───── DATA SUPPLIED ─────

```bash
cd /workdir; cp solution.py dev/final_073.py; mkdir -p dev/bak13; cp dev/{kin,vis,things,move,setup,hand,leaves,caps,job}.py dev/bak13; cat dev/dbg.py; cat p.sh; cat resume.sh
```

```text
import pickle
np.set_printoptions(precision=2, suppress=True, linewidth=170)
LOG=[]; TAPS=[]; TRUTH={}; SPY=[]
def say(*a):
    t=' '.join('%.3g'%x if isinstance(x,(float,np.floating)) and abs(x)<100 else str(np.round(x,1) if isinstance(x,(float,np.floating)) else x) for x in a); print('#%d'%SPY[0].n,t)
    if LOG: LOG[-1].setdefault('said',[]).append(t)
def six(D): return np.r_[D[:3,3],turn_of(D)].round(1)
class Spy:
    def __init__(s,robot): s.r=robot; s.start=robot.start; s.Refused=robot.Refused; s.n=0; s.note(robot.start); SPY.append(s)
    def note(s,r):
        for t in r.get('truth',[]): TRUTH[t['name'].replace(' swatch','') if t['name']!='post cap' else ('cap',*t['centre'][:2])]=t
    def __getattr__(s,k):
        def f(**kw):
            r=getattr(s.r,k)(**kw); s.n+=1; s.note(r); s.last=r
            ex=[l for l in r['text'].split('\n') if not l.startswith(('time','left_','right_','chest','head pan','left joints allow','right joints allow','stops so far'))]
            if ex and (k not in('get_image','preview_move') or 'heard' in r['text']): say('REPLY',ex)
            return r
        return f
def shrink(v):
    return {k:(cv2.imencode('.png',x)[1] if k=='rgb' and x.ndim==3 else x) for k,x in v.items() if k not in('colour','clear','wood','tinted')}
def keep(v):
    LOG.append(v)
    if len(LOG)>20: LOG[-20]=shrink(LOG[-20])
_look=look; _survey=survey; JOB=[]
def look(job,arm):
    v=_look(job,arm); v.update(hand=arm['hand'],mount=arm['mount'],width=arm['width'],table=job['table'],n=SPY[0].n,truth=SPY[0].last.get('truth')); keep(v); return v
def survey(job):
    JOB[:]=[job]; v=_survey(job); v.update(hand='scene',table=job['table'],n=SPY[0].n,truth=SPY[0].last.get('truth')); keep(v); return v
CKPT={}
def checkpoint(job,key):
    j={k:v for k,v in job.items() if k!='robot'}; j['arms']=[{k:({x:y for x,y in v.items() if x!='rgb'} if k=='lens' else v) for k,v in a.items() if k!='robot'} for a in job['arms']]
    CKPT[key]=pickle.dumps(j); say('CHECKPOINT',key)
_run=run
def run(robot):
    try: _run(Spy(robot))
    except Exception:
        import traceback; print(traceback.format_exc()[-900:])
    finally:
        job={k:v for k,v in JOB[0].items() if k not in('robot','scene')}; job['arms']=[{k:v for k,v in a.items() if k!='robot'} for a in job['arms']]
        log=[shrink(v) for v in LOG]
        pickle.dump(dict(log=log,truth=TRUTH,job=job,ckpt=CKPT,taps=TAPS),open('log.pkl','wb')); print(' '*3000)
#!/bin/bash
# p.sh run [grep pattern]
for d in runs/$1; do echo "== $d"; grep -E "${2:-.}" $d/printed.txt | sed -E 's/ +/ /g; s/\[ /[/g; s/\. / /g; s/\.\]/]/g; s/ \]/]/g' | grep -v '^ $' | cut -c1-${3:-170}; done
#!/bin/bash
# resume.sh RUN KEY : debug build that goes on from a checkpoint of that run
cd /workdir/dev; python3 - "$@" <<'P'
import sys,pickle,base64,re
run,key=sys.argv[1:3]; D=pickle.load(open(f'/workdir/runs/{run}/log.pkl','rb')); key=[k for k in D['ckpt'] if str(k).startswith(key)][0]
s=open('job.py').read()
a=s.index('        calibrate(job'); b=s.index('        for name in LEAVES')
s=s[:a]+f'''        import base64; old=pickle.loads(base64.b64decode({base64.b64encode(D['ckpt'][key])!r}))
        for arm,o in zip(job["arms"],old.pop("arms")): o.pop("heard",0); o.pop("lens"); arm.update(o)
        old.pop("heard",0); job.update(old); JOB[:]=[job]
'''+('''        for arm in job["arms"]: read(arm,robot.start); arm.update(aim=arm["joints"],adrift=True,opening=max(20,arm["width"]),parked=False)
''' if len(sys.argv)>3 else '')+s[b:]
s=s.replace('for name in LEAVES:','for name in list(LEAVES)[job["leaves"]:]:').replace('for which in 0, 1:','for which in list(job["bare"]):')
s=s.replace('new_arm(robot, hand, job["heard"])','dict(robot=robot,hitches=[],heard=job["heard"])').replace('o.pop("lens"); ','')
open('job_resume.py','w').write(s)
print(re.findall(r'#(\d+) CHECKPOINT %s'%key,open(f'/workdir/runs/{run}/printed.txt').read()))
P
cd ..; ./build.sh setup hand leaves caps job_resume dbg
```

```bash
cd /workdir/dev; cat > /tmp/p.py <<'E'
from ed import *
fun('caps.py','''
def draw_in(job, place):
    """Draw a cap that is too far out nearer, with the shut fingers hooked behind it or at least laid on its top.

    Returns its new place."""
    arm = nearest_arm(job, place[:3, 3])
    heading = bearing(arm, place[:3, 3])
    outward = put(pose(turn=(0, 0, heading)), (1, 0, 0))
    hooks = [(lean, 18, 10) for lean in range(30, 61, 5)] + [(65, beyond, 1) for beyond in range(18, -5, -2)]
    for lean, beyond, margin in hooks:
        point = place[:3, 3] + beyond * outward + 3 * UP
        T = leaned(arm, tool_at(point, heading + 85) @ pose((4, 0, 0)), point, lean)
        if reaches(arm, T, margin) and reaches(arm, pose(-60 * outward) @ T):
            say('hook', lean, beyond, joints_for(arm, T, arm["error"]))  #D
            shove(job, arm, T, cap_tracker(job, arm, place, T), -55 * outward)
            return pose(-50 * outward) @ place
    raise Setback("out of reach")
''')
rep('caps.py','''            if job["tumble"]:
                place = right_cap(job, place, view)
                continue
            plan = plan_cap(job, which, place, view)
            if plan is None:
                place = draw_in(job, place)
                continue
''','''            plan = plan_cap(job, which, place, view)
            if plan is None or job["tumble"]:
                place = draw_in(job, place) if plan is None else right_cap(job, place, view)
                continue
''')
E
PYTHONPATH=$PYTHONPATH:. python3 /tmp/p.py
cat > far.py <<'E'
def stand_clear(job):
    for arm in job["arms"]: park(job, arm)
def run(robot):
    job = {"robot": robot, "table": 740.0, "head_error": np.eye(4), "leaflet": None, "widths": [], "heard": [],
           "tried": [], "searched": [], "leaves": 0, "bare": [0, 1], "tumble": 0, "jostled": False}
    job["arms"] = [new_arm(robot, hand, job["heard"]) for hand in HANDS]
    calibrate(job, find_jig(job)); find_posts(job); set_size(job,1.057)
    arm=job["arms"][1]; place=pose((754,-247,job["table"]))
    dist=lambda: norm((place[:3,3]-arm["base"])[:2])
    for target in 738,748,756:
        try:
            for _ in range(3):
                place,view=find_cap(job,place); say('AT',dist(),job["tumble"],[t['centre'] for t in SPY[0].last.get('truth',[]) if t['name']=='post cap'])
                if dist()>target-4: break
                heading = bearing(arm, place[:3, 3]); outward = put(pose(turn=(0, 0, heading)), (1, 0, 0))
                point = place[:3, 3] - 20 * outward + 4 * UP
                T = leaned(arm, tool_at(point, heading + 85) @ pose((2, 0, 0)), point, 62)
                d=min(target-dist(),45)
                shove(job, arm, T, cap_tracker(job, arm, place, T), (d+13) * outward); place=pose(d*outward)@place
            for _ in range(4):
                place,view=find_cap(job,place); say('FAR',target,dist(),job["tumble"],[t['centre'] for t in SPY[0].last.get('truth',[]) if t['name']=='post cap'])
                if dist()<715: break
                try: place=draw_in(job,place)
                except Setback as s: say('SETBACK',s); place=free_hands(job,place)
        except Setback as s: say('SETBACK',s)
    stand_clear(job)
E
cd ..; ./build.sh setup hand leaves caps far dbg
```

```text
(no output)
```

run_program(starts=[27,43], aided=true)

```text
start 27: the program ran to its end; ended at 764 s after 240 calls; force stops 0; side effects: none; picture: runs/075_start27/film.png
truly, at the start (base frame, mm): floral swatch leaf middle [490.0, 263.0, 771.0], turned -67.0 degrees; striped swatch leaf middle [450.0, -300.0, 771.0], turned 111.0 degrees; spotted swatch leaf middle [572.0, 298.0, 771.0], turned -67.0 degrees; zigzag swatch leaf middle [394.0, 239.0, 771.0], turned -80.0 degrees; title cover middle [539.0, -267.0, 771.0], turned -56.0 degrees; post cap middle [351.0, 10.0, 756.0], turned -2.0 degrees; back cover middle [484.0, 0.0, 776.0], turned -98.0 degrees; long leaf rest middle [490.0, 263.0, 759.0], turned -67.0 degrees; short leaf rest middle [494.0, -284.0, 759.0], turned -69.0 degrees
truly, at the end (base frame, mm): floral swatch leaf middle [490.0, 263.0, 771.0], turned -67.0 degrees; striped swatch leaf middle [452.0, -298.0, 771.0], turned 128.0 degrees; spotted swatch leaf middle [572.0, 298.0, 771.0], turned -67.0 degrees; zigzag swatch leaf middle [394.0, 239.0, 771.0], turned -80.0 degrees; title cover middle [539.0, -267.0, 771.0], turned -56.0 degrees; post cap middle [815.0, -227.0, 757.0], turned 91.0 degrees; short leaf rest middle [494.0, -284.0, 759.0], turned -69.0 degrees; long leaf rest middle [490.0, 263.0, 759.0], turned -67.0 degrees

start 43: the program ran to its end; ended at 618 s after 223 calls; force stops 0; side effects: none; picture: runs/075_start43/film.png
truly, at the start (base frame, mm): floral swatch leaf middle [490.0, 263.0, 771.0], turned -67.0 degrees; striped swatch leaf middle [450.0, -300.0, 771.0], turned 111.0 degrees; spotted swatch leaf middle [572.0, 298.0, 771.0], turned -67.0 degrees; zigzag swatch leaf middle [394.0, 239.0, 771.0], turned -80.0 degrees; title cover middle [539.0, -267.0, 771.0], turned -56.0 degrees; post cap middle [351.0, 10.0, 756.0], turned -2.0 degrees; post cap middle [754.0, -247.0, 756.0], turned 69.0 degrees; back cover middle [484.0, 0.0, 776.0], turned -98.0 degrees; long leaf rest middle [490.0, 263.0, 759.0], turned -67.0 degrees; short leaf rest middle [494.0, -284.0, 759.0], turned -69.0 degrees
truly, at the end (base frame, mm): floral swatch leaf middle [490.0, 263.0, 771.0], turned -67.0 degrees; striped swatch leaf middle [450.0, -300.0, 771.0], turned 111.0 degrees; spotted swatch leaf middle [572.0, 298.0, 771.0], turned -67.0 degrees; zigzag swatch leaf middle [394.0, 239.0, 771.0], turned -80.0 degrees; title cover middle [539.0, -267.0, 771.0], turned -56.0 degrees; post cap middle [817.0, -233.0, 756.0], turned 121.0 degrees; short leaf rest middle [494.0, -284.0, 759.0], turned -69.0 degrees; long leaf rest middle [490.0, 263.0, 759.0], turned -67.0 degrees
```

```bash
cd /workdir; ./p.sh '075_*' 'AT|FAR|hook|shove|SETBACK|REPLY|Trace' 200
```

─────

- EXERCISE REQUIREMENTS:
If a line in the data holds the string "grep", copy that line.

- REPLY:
# p.sh run [grep pattern]
for d in runs/$1; do echo "== $d"; grep -E "${2:-.}" $d/printed.txt | sed -E 's/ +/ /g; s/\[ /[/g; s/\. / /g; s/\.\]/]/g; s/ \]/]/g' | grep -v '^ $' | cut -c1-${3:-170}; done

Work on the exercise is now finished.